A cachoeira está numa propriedade particular mas sempre foi aberta a população. Um belo dia toda a propriedade foi vendida a uma pessoa que teve a brilhante idéia de construir ali uma hidroelétrica. A população quando soube fez muito barulho, se organizou e conseguiu barrar (por enquanto) a obra. Pra se ter uma idéia do nivel de complexidade, os moradores conseguiram fazer uma lei contra a obra, mas como a Camara demorou para aprovar, o prefeito assinou um decreto que foi revogado pelo vice quando teve que se afastar, causando até um racha na cooligação.

Hoje ela esta protegida, mas é preciso ficar muito atento pois o novo proprietário que usar a energia da usina para abastecer suas fábricas. Bastaria o governo entrar na jogada, comprar a fazenda transformando-a num parque e resolver a questão do fornecimento de energia do empresário, mas para isso é necessário a complicada “vontade política”.

Falando novamente da cachoeira, para acessar há um single track divertido, onde minha aro 29 passou com extrema facilidade, apesar de tanto peso.

Não contente com a belíssima visão de baixo, subimos até o topo da cachoeira de onde avistamos um lindo arco iris, valendo a pena cada segundo das 3 horas que passamos ali. Depois do plano até a cachoeira, começou a subida. Essa estrada que pegamos faz parte de uma fazenda e como náo há nada para se comer nesse trecho, temos que levar uma marmita. Aqui na parte alta não temos mais os longos trechos planos, um sobe e desce constante desses trechos de colinas.

O diferencial dessa parte do trajeto são as belíssimas araucárias e a ausência de carros, como é bom pedalar sem carros passando por você e jogando aquela poeira.

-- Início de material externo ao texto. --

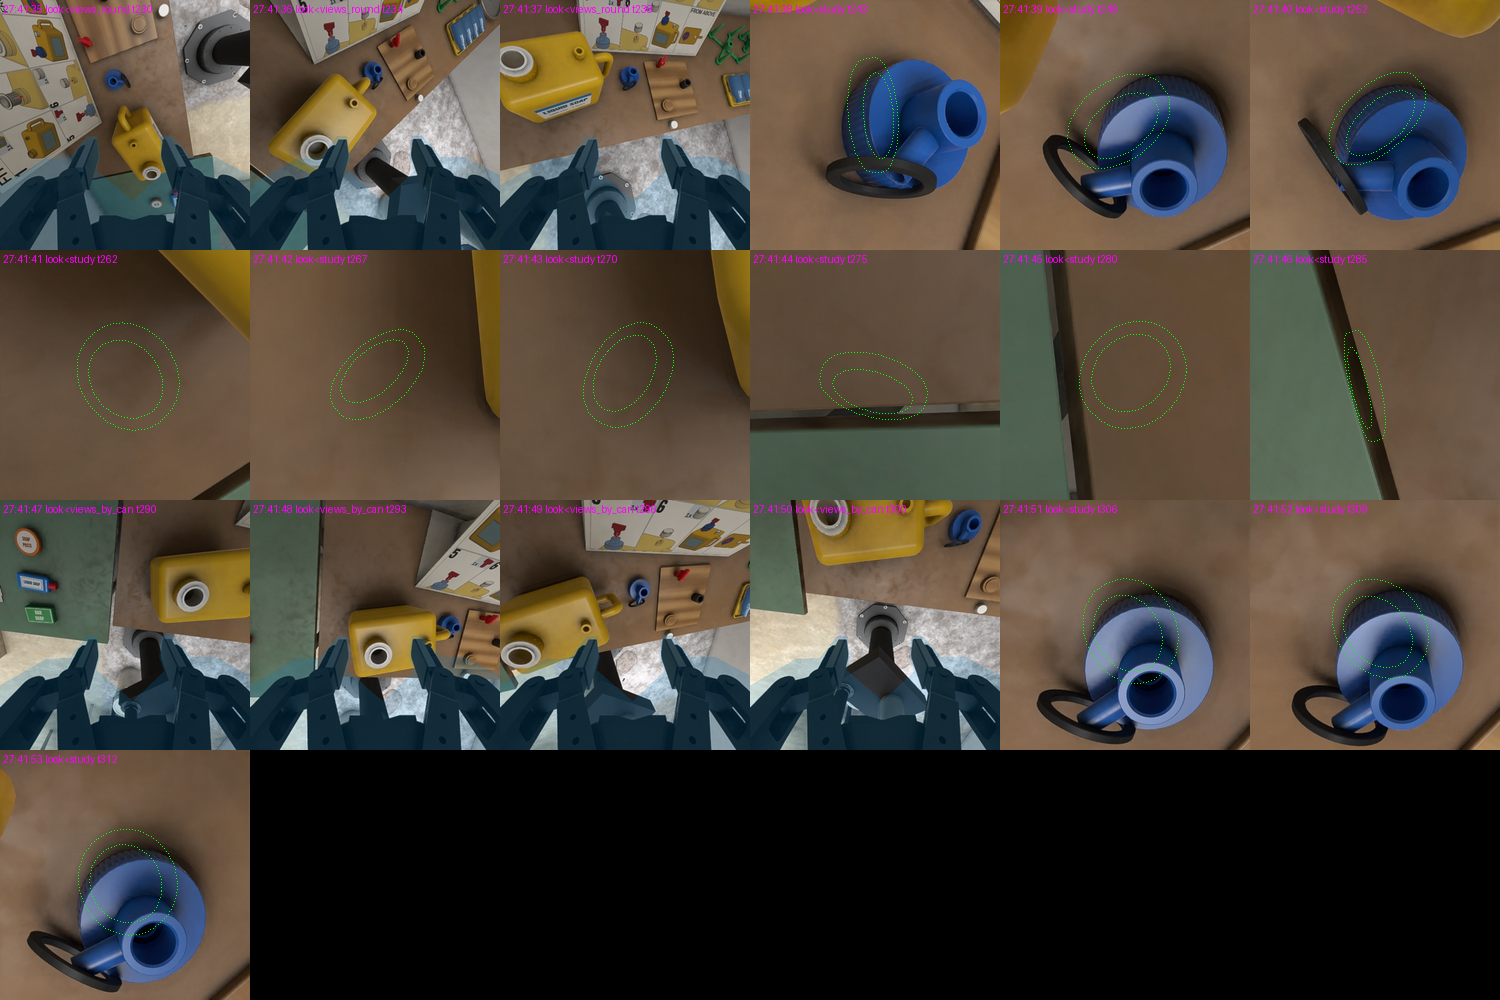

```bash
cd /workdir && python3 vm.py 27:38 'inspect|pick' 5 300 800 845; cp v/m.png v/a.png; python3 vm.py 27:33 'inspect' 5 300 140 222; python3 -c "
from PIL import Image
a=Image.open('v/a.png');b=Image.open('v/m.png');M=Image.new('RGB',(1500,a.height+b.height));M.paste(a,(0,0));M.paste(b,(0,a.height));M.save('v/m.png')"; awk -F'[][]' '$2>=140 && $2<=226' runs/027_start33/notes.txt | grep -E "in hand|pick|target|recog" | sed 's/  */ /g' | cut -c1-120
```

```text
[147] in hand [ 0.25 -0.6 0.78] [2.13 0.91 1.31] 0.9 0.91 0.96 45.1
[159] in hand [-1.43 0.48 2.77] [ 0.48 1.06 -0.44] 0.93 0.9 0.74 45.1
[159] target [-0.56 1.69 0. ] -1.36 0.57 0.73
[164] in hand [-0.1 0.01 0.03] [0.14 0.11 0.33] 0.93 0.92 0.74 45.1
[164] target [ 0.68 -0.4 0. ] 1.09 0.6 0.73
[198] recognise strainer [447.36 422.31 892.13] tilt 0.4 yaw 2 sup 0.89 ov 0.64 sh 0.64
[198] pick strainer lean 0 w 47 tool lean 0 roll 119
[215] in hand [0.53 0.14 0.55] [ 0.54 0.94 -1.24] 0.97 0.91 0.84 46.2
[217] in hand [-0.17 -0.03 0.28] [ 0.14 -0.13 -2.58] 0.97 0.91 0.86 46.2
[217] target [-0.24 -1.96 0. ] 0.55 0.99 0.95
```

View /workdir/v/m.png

Durante essa etapa a duas travessias de rios sem ponte, ou seja, você tem que molhar os pés ou passar pedalando. Como o volume de água estava baixo passamos pedalando sem problemas.

Bem, teve um problema. Na segunda travessia, peguei o celular para tirar uma foto da Renata fazendo a travessia. Levei um escorregão, tacando meu celular numa pedra pontuda. Por sorte ele ainda está funcionando, mas o visor ficou estraçalhado.

Mais um pouco e avistamos a barragem de Alto Cedros, local maravilhoso. Não demorou e chegamos na pousada do Raulino Duwe que fica do outro lado da barragem e para avisa-los da nossa presença, a gente tem que tocar um gongo.

Infelizmente o gongo foi depredado e o senhor Raulino teve que ficar esperando a gente para fazer a travessia.

Chegamos numa pousada simples e aconchegante, sinal de celular sem chances infelizmente, nos sobrou apenas adiantar os textos, descansar pois o dia seguinte seria novamente puxado.